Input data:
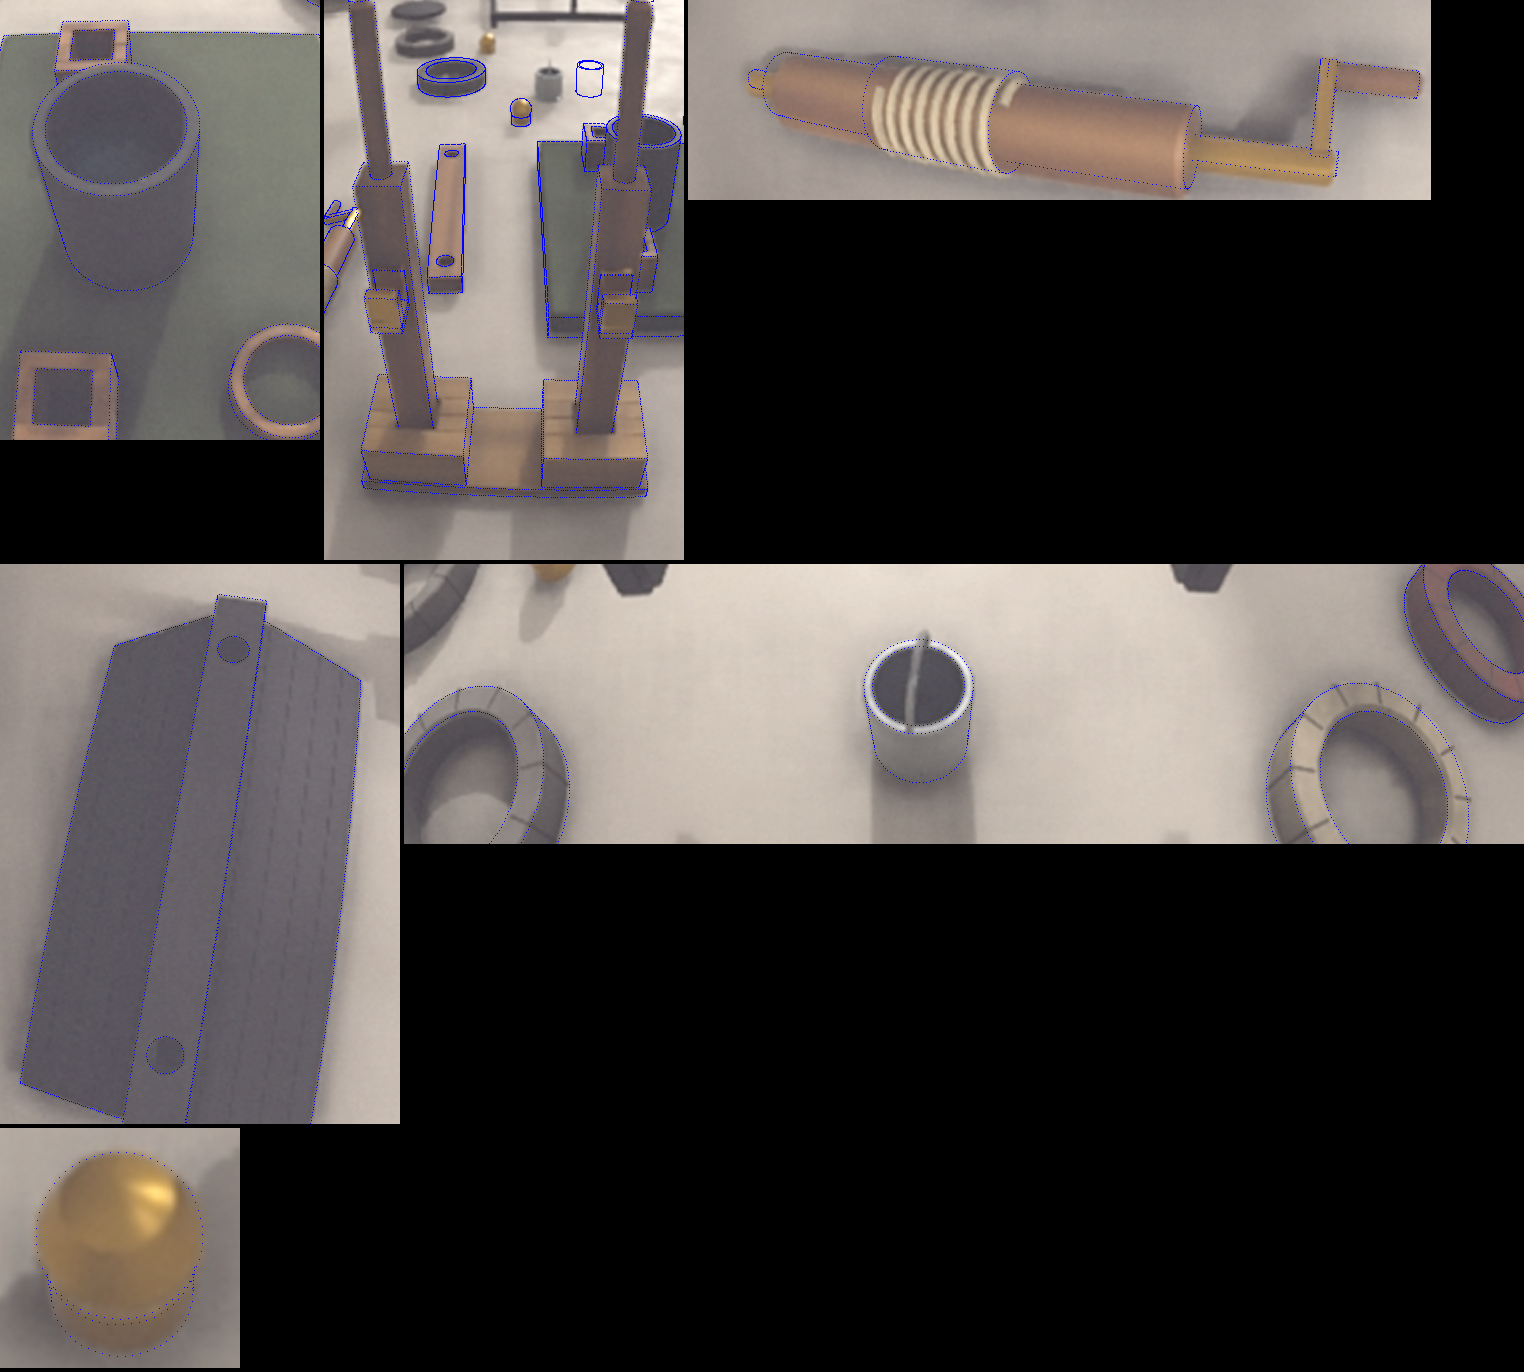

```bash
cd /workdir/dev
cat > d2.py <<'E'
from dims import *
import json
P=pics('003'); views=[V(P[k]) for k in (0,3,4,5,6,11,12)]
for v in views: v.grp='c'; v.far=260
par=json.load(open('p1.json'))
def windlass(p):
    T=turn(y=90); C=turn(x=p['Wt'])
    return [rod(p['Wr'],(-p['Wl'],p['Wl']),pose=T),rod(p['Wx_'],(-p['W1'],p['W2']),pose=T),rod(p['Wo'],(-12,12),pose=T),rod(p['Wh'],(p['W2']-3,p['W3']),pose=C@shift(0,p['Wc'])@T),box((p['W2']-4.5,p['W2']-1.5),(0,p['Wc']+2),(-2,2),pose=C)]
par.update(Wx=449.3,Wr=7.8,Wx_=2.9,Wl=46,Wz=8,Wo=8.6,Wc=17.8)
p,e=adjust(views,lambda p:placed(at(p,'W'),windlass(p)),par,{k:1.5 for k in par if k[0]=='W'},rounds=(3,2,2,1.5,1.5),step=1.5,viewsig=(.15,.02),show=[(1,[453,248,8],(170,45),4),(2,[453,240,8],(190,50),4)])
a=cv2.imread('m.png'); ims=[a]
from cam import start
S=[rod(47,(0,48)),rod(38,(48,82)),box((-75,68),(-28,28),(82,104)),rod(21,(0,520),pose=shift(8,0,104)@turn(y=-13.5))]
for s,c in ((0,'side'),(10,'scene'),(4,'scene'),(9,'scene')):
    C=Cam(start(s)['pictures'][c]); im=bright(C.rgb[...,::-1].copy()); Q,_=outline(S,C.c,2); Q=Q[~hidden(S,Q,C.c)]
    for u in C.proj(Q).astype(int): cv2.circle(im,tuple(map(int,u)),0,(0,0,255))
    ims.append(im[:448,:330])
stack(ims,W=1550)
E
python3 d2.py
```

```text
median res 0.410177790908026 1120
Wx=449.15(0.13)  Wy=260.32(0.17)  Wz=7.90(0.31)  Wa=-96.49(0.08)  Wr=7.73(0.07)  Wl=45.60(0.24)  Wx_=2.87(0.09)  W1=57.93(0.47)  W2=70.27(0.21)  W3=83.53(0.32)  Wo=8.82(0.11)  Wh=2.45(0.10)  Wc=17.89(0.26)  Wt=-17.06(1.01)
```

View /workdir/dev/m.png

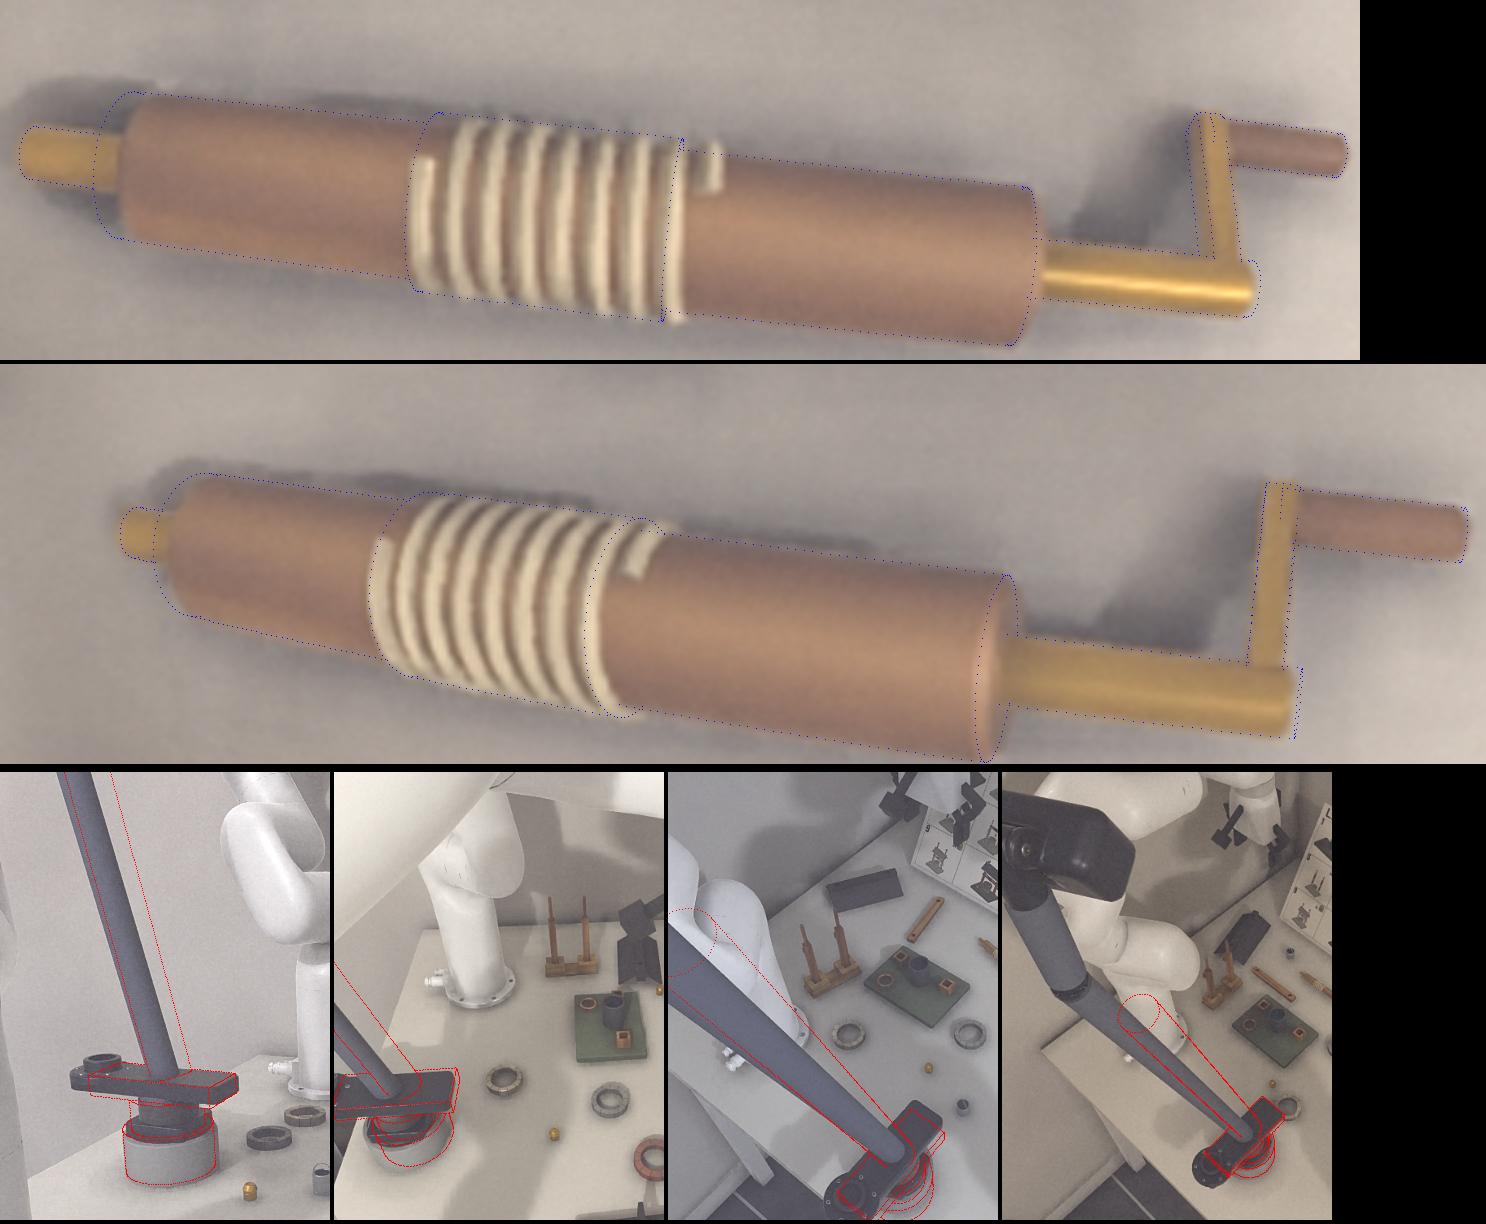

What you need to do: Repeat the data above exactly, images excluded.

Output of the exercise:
```bash
cd /workdir/dev
cat > d2.py <<'E'
from dims import *
import json
P=pics('003'); views=[V(P[k]) for k in (0,3,4,5,6,11,12)]
for v in views: v.grp='c'; v.far=260
par=json.load(open('p1.json'))
def windlass(p):
    T=turn(y=90); C=turn(x=p['Wt'])
    return [rod(p['Wr'],(-p['Wl'],p['Wl']),pose=T),rod(p['Wx_'],(-p['W1'],p['W2']),pose=T),rod(p['Wo'],(-12,12),pose=T),rod(p['Wh'],(p['W2']-3,p['W3']),pose=C@shift(0,p['Wc'])@T),box((p['W2']-4.5,p['W2']-1.5),(0,p['Wc']+2),(-2,2),pose=C)]
par.update(Wx=449.3,Wr=7.8,Wx_=2.9,Wl=46,Wz=8,Wo=8.6,Wc=17.8)
p,e=adjust(views,lambda p:placed(at(p,'W'),windlass(p)),par,{k:1.5 for k in par if k[0]=='W'},rounds=(3,2,2,1.5,1.5),step=1.5,viewsig=(.15,.02),show=[(1,[453,248,8],(170,45),4),(2,[453,240,8],(190,50),4)])
a=cv2.imread('m.png'); ims=[a]
from cam import start
S=[rod(47,(0,48)),rod(38,(48,82)),box((-75,68),(-28,28),(82,104)),rod(21,(0,520),pose=shift(8,0,104)@turn(y=-13.5))]
for s,c in ((0,'side'),(10,'scene'),(4,'scene'),(9,'scene')):
    C=Cam(start(s)['pictures'][c]); im=bright(C.rgb[...,::-1].copy()); Q,_=outline(S,C.c,2); Q=Q[~hidden(S,Q,C.c)]
    for u in C.proj(Q).astype(int): cv2.circle(im,tuple(map(int,u)),0,(0,0,255))
    ims.append(im[:448,:330])
stack(ims,W=1550)
E
python3 d2.py
```

```text
median res 0.410177790908026 1120
Wx=449.15(0.13)  Wy=260.32(0.17)  Wz=7.90(0.31)  Wa=-96.49(0.08)  Wr=7.73(0.07)  Wl=45.60(0.24)  Wx_=2.87(0.09)  W1=57.93(0.47)  W2=70.27(0.21)  W3=83.53(0.32)  Wo=8.82(0.11)  Wh=2.45(0.10)  Wc=17.89(0.26)  Wt=-17.06(1.01)
```

View /workdir/dev/m.png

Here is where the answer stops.